Monday, Aug 30, 2010 at 9:22 am by Theo Francis
Climate change, baked goods and Sara Lee …

CheesecakeTuck into that buttery pound cake and those Jimmy Dean sausages while you can. Because in addition to rising sea levels and disappearing species, global climate change — or at the very least, governmental efforts to mitigate it — could threaten the goodies from Sara Lee (SLE).

That’s the implication of a new risk factor laid out in the food-and-consumer-good conglomerate’s latest 10-K, filed on Friday. Here’s the gist of it:

“Increased government regulations to limit carbon dioxide and other greenhouse gas emissions as a result of concern over climate change may result in increased compliance costs … We use natural gas, diesel fuel, and electricity in the manufacturing and distribution of our products. Legislation or regulation affecting these inputs could materially affect our profitability. In addition, climate change could affect our ability to procure needed commodities at costs and in quantities we currently experience …”

Last year’s 10-K also included a broad entry on “new or more stringent governmental regulations,” but lacked the climate-change and carbon-dioxide language.

Companies, of course, have been stepping up the climate-change disclosures since this winter, when the Securities and Exchange Commission ordered up additional information from public companies, prodded in part by big public- and private-sector investors. (Bloomberg’s Jim Efstathiou Jr. had a good piece on the rule in January.)
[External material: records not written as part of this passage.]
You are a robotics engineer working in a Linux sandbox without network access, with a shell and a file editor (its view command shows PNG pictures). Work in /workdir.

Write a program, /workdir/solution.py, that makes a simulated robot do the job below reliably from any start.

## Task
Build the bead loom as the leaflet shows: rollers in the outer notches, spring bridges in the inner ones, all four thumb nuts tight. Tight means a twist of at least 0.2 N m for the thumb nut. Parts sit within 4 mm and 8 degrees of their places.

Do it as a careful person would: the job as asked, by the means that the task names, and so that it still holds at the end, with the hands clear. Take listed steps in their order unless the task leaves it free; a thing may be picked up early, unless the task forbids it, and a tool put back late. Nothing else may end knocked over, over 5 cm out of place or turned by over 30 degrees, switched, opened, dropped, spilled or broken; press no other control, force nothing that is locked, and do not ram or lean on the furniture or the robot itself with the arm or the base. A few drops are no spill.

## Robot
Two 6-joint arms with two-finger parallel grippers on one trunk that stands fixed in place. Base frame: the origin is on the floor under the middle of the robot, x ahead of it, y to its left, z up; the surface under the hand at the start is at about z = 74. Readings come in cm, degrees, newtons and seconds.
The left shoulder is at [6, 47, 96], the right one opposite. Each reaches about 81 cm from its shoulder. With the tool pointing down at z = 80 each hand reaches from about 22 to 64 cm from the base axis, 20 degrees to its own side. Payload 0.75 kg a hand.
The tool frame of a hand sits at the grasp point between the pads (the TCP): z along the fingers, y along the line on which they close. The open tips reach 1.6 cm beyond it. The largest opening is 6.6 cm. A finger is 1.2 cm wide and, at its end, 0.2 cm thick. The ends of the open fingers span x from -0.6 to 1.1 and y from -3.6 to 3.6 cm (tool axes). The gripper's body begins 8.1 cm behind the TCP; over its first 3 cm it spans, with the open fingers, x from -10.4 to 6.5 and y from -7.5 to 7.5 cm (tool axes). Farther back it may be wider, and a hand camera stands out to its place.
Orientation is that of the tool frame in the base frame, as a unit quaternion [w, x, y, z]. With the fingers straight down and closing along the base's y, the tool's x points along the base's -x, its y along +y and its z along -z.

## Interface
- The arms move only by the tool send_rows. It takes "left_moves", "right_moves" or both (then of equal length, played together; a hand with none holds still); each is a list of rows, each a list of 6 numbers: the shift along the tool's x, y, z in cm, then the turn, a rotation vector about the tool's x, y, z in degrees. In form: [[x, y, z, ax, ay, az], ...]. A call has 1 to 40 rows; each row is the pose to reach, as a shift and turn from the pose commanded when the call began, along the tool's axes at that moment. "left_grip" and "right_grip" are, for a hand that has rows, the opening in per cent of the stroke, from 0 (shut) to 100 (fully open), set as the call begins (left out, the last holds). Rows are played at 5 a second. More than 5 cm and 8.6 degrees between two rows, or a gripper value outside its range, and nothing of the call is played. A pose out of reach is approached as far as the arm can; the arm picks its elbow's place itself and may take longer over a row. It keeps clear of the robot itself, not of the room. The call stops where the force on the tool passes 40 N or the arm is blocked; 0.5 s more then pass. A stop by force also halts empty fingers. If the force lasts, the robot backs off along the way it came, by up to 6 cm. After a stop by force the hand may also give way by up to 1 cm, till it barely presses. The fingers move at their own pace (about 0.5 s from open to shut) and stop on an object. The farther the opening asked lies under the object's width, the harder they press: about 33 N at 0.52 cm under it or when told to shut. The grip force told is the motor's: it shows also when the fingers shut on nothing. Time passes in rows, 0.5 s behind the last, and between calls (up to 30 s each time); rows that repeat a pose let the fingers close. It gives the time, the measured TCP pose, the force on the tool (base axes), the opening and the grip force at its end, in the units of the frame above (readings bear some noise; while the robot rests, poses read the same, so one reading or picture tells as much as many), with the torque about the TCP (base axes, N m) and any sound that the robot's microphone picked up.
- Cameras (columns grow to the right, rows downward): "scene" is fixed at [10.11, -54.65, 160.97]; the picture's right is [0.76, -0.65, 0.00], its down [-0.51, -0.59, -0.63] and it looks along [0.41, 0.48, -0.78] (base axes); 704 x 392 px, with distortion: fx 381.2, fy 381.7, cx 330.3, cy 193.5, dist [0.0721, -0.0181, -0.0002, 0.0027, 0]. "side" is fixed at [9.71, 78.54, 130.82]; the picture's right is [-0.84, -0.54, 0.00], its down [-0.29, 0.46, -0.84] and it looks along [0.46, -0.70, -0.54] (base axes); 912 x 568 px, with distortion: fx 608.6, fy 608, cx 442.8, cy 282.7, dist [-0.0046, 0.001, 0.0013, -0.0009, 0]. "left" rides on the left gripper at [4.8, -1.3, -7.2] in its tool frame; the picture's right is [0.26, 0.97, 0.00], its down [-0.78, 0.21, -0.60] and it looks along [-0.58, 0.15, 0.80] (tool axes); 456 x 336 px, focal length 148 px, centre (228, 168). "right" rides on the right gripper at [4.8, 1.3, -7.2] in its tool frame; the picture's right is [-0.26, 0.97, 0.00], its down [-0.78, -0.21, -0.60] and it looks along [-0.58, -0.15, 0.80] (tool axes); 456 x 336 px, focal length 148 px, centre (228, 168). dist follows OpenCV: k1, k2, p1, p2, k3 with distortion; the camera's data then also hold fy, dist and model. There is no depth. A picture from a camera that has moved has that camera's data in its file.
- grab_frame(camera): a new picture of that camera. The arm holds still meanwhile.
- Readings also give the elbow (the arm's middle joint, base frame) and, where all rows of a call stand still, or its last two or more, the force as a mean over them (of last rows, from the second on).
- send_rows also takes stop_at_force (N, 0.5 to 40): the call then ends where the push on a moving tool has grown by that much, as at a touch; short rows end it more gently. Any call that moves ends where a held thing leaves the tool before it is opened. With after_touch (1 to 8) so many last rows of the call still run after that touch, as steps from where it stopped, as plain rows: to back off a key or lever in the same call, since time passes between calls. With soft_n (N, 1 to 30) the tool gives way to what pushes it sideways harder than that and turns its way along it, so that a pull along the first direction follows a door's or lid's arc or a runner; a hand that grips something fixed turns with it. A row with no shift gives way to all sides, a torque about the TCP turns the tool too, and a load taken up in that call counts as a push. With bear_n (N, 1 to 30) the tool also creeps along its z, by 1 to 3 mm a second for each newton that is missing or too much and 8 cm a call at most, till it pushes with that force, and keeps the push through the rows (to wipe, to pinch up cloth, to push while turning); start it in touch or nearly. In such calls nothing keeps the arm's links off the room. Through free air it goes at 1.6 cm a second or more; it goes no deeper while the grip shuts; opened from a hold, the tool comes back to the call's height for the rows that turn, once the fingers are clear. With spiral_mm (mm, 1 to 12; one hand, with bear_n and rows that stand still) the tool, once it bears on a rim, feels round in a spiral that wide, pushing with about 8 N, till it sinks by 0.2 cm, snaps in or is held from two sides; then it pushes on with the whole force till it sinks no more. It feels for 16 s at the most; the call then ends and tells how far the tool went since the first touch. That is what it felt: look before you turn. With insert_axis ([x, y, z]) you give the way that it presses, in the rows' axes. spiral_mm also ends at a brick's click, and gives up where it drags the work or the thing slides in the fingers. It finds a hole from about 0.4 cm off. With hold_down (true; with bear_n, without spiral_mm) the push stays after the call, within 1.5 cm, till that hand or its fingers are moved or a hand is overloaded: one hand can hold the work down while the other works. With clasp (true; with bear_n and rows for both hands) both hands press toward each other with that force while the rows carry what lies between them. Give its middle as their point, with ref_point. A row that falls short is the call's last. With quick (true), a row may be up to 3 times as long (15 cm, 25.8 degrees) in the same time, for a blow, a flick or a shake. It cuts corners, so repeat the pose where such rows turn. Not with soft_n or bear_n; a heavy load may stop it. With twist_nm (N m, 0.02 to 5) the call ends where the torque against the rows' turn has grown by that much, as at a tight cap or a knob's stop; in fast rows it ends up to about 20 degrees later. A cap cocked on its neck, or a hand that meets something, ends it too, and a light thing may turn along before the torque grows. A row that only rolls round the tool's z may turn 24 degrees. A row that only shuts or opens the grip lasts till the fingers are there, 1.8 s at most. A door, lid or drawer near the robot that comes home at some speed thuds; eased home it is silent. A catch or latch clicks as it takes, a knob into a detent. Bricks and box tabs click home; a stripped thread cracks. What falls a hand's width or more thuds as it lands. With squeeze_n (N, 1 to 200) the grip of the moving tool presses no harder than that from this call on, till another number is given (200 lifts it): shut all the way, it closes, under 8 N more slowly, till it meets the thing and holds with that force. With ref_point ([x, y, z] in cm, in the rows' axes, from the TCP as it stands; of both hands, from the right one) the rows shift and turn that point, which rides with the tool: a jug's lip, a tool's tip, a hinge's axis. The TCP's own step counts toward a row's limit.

Sara Lee is far from the first to sound similar warnings — in fact, it might even be a laggard. The very first risk factor that Dole Food (DOLE) cites in its March 10-K is about bad weather that’s “difficult to predict and may be influenced by global climate change.” Kellogg (K) warns in its 10-K that commodity costs “may fluctuate widely due to government policy and regulation, weather conditions, climate change or other unforeseen circumstances,” and Coca-Cola (KO) has warned that its top ingredient, water, faces “unprecedented challenges from overexploitation, increasing pollution, poor management and climate change.” Kimberly-Clark (KMB) cites climate change multiple times in the litany of risks in its February 10-K, emphasizing “actions taken to address climate change and related market responses.”

And Molson Coors Brewing (TAP) is perhaps glummest of the bunch in a risk-factor from its November 10-Q, headed “Climate change may negatively affect our business”:

“While warmer weather has historically been associated with increased sales of beer, changing weather patterns could result in decreased agricultural productivity in certain regions which may limit availability or increase the cost of key agricultural commodities, such as hops, barley and other cereal grains … Increased frequency or duration of extreme weather conditions could also impair production capabilities, disrupt our supply chain or impact demand for our products. Climate change may also cause water scarcity…”

So chow down and drink up, folks, before things get too hot.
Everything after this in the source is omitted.